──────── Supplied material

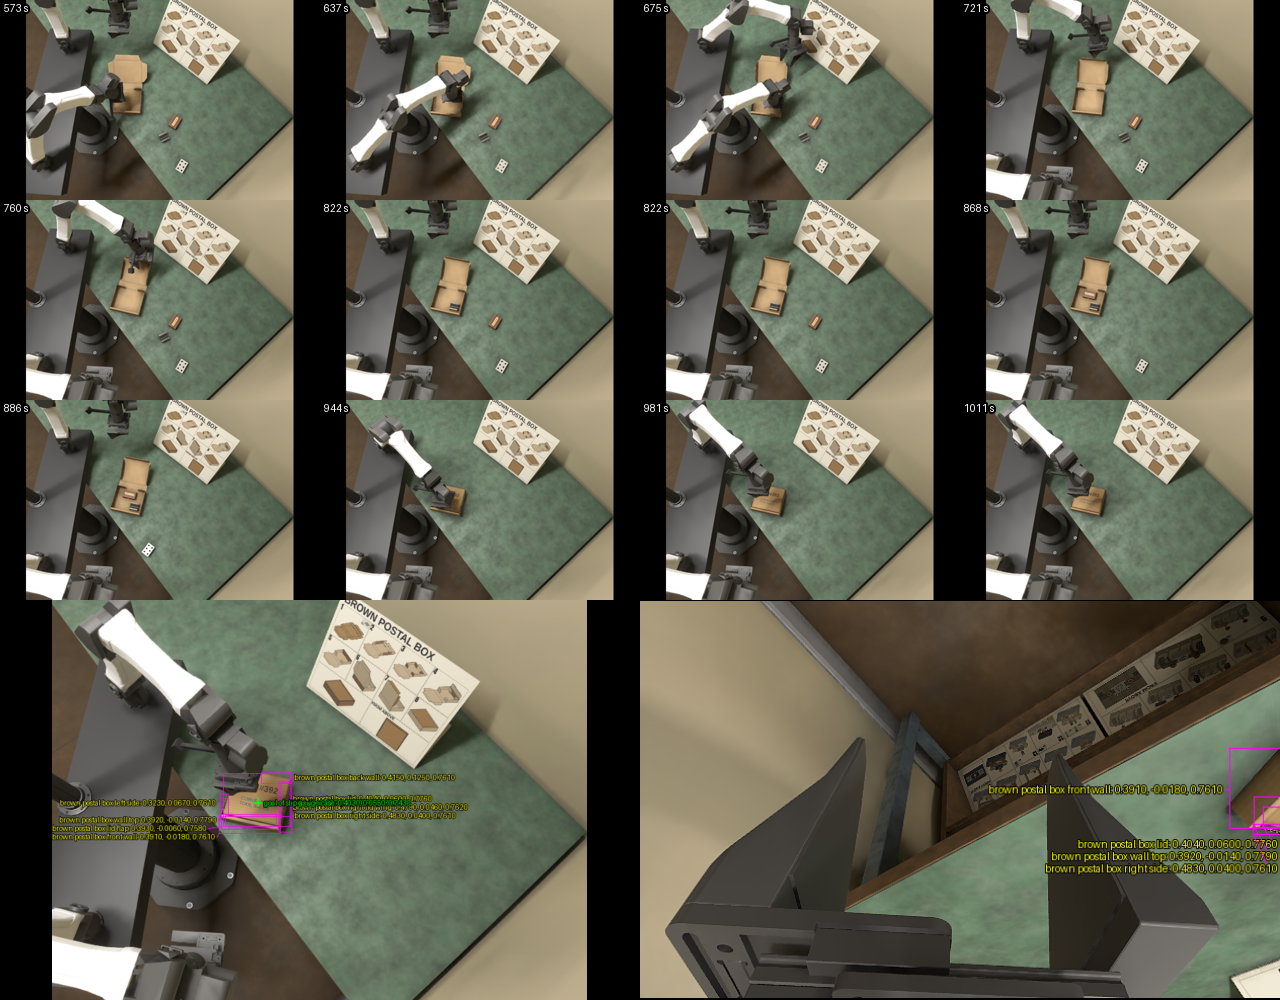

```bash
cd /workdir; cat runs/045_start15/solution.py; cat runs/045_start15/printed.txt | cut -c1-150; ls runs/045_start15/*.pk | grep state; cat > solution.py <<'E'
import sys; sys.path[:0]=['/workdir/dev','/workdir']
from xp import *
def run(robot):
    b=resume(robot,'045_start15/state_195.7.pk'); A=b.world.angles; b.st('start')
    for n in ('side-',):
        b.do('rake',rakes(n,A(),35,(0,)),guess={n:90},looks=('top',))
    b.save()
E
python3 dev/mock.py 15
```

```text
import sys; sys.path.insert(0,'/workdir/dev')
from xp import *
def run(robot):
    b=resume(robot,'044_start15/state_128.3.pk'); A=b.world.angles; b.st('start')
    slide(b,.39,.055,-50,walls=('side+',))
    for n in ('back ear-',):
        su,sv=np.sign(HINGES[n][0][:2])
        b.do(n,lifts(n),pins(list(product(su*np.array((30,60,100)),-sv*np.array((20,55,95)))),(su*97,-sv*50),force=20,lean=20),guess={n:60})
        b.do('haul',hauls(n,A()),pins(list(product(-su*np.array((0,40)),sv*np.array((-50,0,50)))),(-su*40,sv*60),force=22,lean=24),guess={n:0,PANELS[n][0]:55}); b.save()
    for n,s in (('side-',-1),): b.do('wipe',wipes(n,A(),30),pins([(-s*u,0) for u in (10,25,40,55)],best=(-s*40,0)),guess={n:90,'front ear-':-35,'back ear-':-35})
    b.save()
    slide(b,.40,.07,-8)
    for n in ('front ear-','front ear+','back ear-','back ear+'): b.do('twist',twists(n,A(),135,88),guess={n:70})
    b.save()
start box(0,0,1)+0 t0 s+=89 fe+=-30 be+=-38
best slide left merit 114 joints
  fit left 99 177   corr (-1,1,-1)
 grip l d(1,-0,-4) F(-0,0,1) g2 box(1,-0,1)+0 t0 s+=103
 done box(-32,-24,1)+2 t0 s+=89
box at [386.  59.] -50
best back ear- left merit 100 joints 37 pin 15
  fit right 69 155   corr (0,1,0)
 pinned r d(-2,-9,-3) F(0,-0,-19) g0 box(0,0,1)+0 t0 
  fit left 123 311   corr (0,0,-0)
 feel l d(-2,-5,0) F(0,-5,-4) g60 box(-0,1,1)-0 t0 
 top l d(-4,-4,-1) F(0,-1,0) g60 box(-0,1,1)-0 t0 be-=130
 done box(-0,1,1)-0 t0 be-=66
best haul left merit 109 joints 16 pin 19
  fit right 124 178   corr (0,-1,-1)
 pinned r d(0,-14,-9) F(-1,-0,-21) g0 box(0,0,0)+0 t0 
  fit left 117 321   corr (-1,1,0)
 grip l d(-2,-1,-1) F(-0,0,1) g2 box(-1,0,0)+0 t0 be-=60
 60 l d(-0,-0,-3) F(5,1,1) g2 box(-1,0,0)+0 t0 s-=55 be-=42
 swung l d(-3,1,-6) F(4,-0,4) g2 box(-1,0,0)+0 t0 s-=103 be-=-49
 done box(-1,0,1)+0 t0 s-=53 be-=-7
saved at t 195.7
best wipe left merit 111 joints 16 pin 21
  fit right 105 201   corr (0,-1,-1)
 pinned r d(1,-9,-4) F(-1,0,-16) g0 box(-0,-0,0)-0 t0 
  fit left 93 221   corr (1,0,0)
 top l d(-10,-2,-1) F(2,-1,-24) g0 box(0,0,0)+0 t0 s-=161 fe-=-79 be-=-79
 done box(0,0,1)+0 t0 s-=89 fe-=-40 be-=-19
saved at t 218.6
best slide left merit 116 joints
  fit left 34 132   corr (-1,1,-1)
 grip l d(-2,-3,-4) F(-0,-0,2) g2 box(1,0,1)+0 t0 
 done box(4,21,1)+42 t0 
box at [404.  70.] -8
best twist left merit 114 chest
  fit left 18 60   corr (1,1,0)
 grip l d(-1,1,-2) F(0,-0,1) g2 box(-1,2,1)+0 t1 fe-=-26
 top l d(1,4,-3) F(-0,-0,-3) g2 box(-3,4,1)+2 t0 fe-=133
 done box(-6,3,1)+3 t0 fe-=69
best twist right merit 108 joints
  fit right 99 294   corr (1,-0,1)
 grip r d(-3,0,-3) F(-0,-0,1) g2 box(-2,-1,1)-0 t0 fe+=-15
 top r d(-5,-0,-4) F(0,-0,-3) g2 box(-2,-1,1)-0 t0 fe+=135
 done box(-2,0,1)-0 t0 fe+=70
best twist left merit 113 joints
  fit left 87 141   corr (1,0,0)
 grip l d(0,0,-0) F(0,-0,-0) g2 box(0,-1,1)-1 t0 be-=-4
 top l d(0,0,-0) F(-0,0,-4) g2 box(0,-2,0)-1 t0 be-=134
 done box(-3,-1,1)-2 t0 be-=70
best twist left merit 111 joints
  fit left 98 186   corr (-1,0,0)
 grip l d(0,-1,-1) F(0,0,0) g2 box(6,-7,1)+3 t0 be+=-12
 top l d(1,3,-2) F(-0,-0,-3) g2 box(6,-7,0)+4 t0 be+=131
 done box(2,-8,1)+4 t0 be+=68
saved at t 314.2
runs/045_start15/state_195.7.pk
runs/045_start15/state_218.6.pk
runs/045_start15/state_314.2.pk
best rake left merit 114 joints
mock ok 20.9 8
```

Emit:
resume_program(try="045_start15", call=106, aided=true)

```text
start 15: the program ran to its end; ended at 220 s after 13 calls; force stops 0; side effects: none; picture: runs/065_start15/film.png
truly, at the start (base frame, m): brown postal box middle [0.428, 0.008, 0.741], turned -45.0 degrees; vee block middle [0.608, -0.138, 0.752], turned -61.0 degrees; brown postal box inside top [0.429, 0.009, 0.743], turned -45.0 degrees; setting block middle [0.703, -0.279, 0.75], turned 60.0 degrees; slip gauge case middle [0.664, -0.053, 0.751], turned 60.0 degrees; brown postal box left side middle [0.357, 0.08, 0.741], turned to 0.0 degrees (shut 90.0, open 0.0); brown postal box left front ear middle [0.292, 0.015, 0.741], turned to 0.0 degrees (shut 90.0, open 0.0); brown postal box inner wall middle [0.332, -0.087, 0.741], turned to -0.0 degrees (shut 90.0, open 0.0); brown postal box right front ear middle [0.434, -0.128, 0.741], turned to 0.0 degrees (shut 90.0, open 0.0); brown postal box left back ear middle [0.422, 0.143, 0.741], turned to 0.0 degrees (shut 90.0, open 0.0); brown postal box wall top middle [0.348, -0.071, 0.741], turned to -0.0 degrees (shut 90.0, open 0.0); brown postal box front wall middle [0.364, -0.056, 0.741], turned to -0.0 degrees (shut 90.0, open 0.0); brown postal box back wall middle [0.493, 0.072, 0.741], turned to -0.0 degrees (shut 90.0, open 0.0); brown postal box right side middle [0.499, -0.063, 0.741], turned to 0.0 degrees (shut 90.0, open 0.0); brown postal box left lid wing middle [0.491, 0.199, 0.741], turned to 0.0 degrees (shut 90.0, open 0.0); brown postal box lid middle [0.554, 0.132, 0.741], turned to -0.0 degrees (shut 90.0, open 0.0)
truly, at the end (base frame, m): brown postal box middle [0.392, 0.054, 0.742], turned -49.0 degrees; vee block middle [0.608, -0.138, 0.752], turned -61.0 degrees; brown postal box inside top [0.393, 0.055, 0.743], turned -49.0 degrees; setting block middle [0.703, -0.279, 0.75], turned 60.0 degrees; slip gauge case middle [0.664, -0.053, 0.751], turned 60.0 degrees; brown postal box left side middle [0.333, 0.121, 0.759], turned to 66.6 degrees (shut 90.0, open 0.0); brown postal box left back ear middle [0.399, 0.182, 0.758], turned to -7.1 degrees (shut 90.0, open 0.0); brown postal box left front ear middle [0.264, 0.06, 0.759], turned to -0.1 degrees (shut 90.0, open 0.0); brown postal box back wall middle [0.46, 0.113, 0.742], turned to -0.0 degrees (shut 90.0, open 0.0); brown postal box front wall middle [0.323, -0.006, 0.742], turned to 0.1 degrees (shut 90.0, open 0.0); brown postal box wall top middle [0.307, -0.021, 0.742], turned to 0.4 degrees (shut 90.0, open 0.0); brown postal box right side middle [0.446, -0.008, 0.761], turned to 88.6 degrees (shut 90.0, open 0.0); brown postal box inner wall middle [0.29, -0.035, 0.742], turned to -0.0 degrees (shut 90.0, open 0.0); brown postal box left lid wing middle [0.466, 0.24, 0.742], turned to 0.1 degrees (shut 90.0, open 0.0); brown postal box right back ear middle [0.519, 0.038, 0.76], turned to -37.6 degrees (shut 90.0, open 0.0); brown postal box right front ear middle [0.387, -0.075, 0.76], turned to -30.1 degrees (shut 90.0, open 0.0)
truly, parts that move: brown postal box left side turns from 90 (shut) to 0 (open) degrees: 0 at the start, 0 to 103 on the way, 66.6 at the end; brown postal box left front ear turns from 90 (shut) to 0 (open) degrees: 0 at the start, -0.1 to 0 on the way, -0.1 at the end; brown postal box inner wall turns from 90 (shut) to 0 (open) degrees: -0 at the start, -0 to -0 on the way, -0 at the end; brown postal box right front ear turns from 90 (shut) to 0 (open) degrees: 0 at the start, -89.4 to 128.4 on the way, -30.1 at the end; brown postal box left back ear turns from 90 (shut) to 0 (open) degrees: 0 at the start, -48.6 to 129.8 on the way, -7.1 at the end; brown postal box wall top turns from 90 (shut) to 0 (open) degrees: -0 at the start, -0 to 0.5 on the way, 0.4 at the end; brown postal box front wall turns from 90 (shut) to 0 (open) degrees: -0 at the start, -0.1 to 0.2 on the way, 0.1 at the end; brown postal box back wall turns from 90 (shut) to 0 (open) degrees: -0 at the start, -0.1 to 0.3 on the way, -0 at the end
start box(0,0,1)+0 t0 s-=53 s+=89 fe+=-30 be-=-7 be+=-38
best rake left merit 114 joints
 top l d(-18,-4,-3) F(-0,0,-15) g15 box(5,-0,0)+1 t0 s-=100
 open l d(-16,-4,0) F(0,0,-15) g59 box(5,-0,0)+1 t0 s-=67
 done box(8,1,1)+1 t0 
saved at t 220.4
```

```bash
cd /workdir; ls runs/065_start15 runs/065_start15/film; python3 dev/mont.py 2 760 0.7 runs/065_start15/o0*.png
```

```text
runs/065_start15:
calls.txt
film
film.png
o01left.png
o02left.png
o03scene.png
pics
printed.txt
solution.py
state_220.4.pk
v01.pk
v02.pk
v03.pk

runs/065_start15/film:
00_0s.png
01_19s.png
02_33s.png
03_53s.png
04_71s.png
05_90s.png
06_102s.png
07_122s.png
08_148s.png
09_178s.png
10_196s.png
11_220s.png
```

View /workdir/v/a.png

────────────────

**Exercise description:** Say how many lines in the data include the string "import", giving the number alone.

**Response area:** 4